Sie saß in einem großen Ohrensessel, die mageren, wie mit Pergament überzogenen Hände ordentlich auf dem Schoß gefaltet. »Ich wachte heute zeitig auf, und weil ich durstig war, beschloß ich, mir eine Tasse Tee zu machen; ich habe einen kleinen Kocher im Gästeschlafzimmer stehen, dadurch erspare ich mir das Runtergehen. Während ich darauf wartete, daß das Wasser im Kessel zu kochen anfing, schaute ich hinaus auf die Straße, weil das immer so interessant ist, auch wenn sie leer ist – mein Mann pflegte zu sagen, daß ihm der Anblick eines Schiffes genüge, um sich vorstellen zu können, wie er auf ihm davonsegelt. Und wenn ich auf die Straße blicke dann stelle ich mir immer vor, wie ich einen Ausflug mit dem Auto mache.« Traurigkeit überflog ihr Gesicht: Offensichtlich war es lange her, seit jemand sie zu einer Autofahrt eingeladen hatte. »Nun, ich sah also einen Wagen herankommen und bis vor die Garagen fahren. Zwei Männer stiegen aus und öffneten die mittlere Tür auf der linken Seite. Und dann ging einer von ihnen hinein.«
»Wissen Sie zufällig, wieviel Uhr es war?«
»Es muß nach zwei gewesen sein, weil es kurz vor zwei war, als ich beschloß, mir Tee zu kochen.«
»Konnten Sie erkennen, was für ein Auto es war?«
Sie schüttelte den Kopf. »Tut mir leid, aber ich kenne mich mit den heutigen Autos überhaupt nicht aus.«
»Haben Sie sich das Nummernschild gemerkt?«
»Ich kam nicht auf den Gedanken, daß es einen Grund geben könnte, darauf zu achten. Ich dachte mir ganz einfach, die beiden seien Freunde von Mr. Huggins, die ihm etwas in seine Garage stellen.«
»Und welche Farbe hatte das Auto?«
»Ich glaube … Ich glaube, es war dunkelblau, aber ich möchte nicht, daß Sie jetzt denken, ich könnte das mit Sicherheit behaupten.«
»Können Sie die beiden Männer beschreiben?«
»Sie waren zu weit weg.
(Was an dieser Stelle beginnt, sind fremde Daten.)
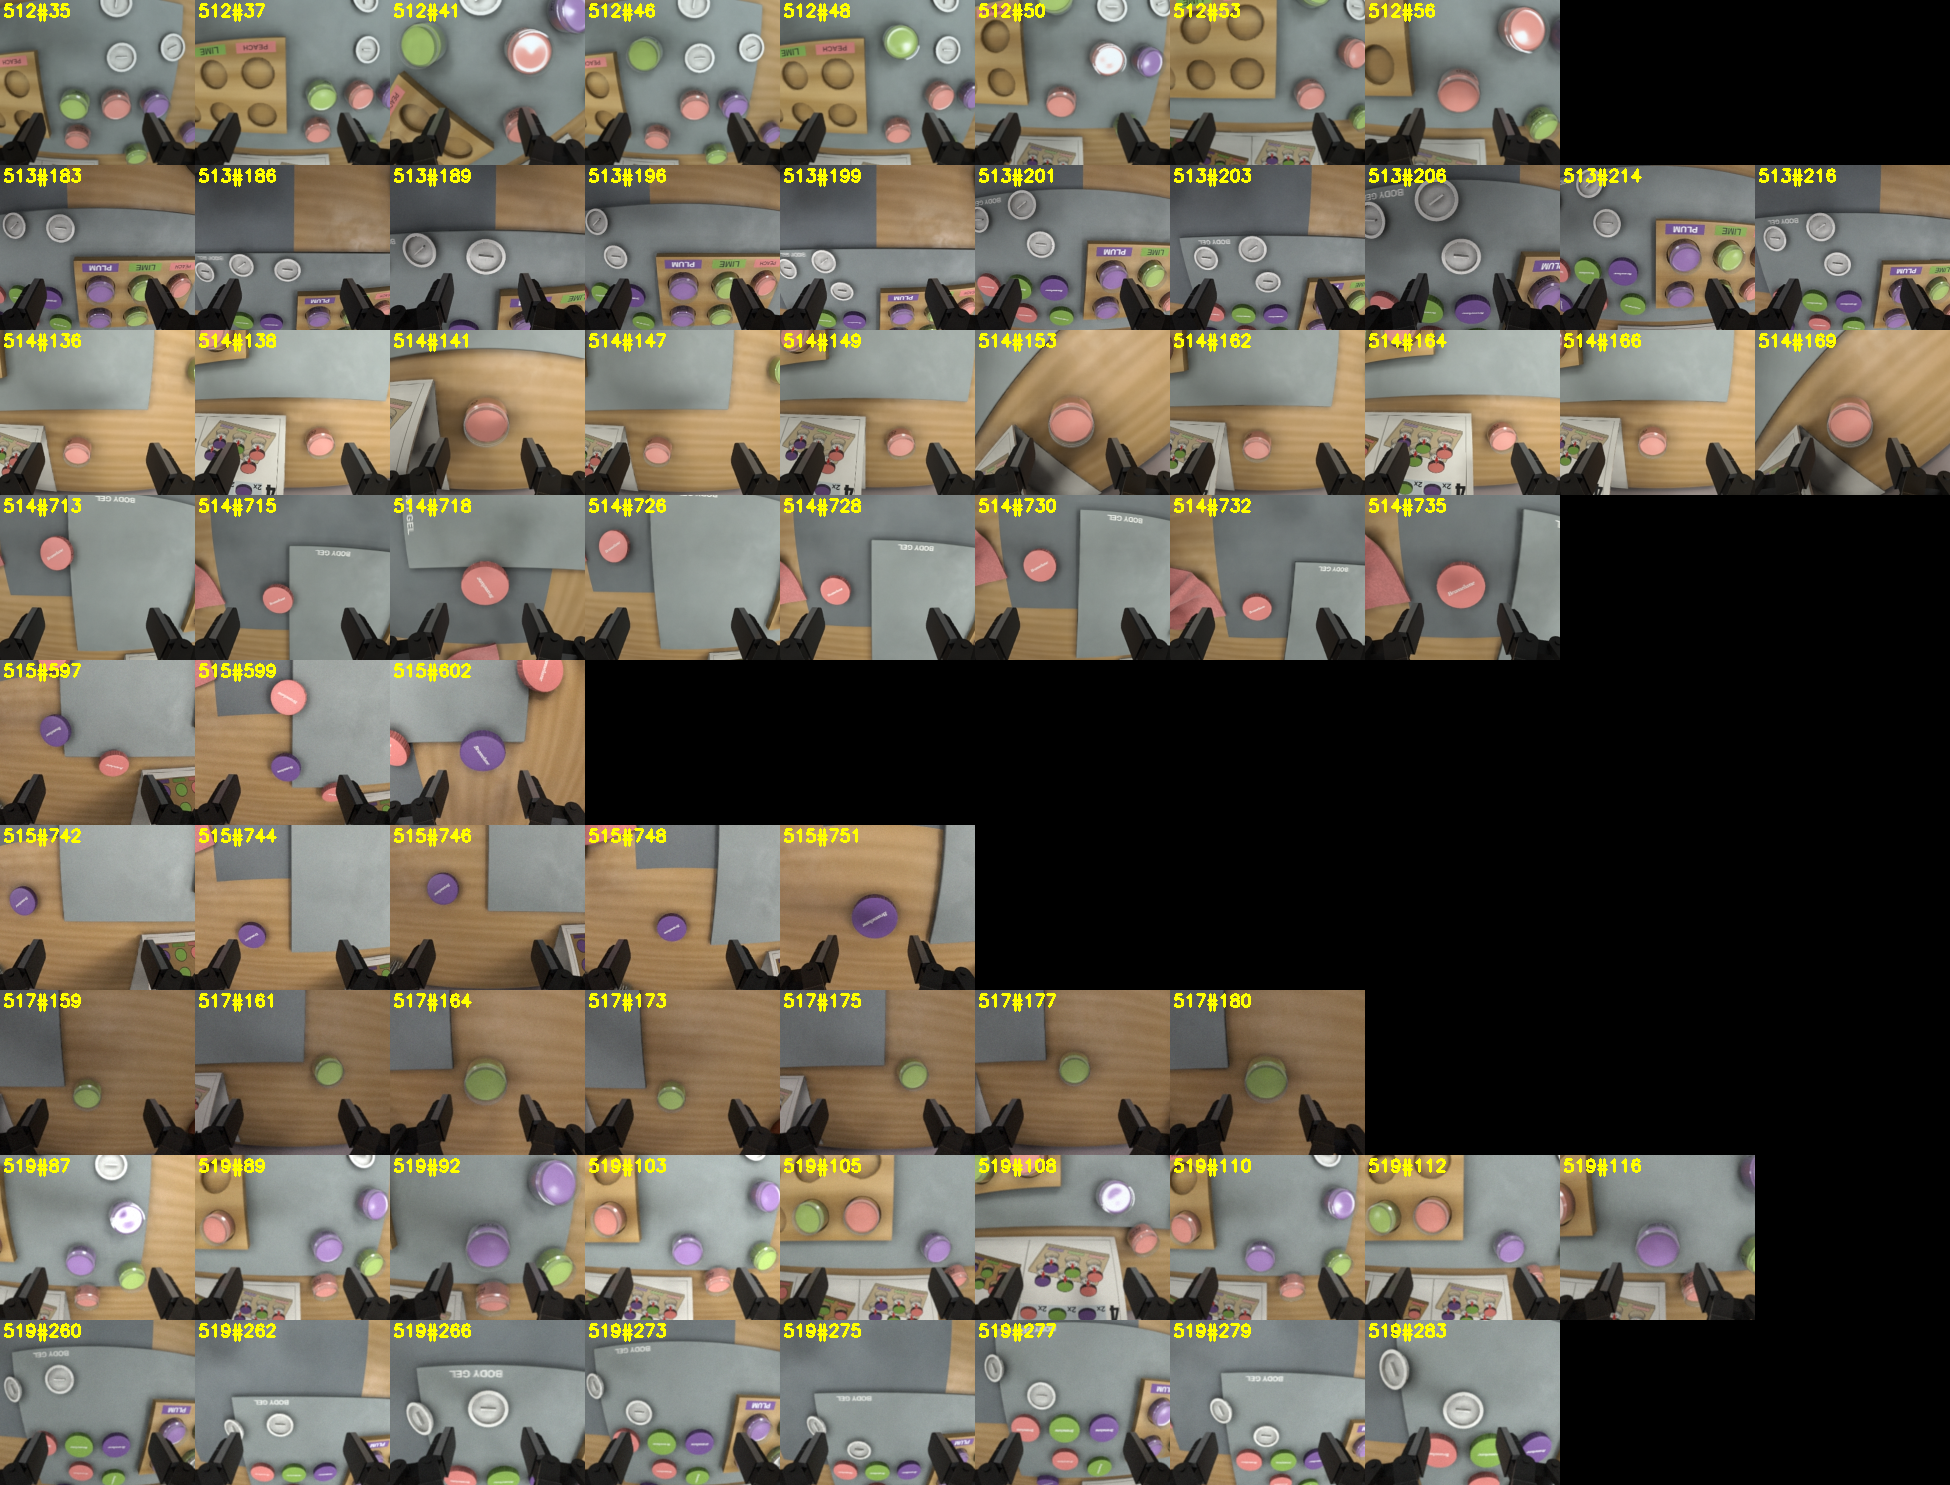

Und als das Wasser kochte, machte ich mir meinen Tee und kümmerte mich nicht weiter um die beiden. Es tut mir ja so leid.«
»Aber ich bitte Sie – Sie haben uns sehr geholfen.«
»Wirklich? Das freut mich.«
»Sagen Sie – wissen Sie, wann das Feuer ausbrach?«
»Ich habe keine Ahnung. Ich ging zurück in mein Schlafzimmer, das nach hinten raus liegt; ich bin zwar nochmal aufgewacht, wollte mir aber nicht die Mühe machen, frischen Tee zu kochen, und bin daher nicht mehr im Gästezimmer gewesen. Erst als es hell wurde, stand ich auf und ging nach unten und sah all die Leute auf der Straße. Dann ging ich nach draußen und fragte, was denn passiert sei, und versuchte, Mr. Huggins das von seiner Garage und den Männern zu erzählen, aber der war sehr aufgeregt und nannte mich eine … Nun, es war kein sehr hübscher Name!«
»Ich nehme an, Mrs. Nesbitt, daß ihn die Sache mit seinem Auto ziemlich aus der Fassung gebracht hat.«
»Das glaube ich auch. Der Ärmste!« Doch dann fuhr sie ziemlich kühl fort: »Als ich jung war, hätte ein Gentleman niemals so zu einer Dame gesprochen!«
Sie fing an, ihm von früher und von dem Leben, das sie geführt hatte, zu erzählen. Erst das Klingeln an der Haustür unterbrach sie. Kerr öffnete, und auf Crofts ungeduldige Frage, ob er denn den Rest des Tages hier zu verbringen gedenke, verabschiedete er sich von Mrs. Nesbitt, jedoch nicht, ohne ihr versprochen zu haben, sich mal wieder bei ihr sehen zu lassen.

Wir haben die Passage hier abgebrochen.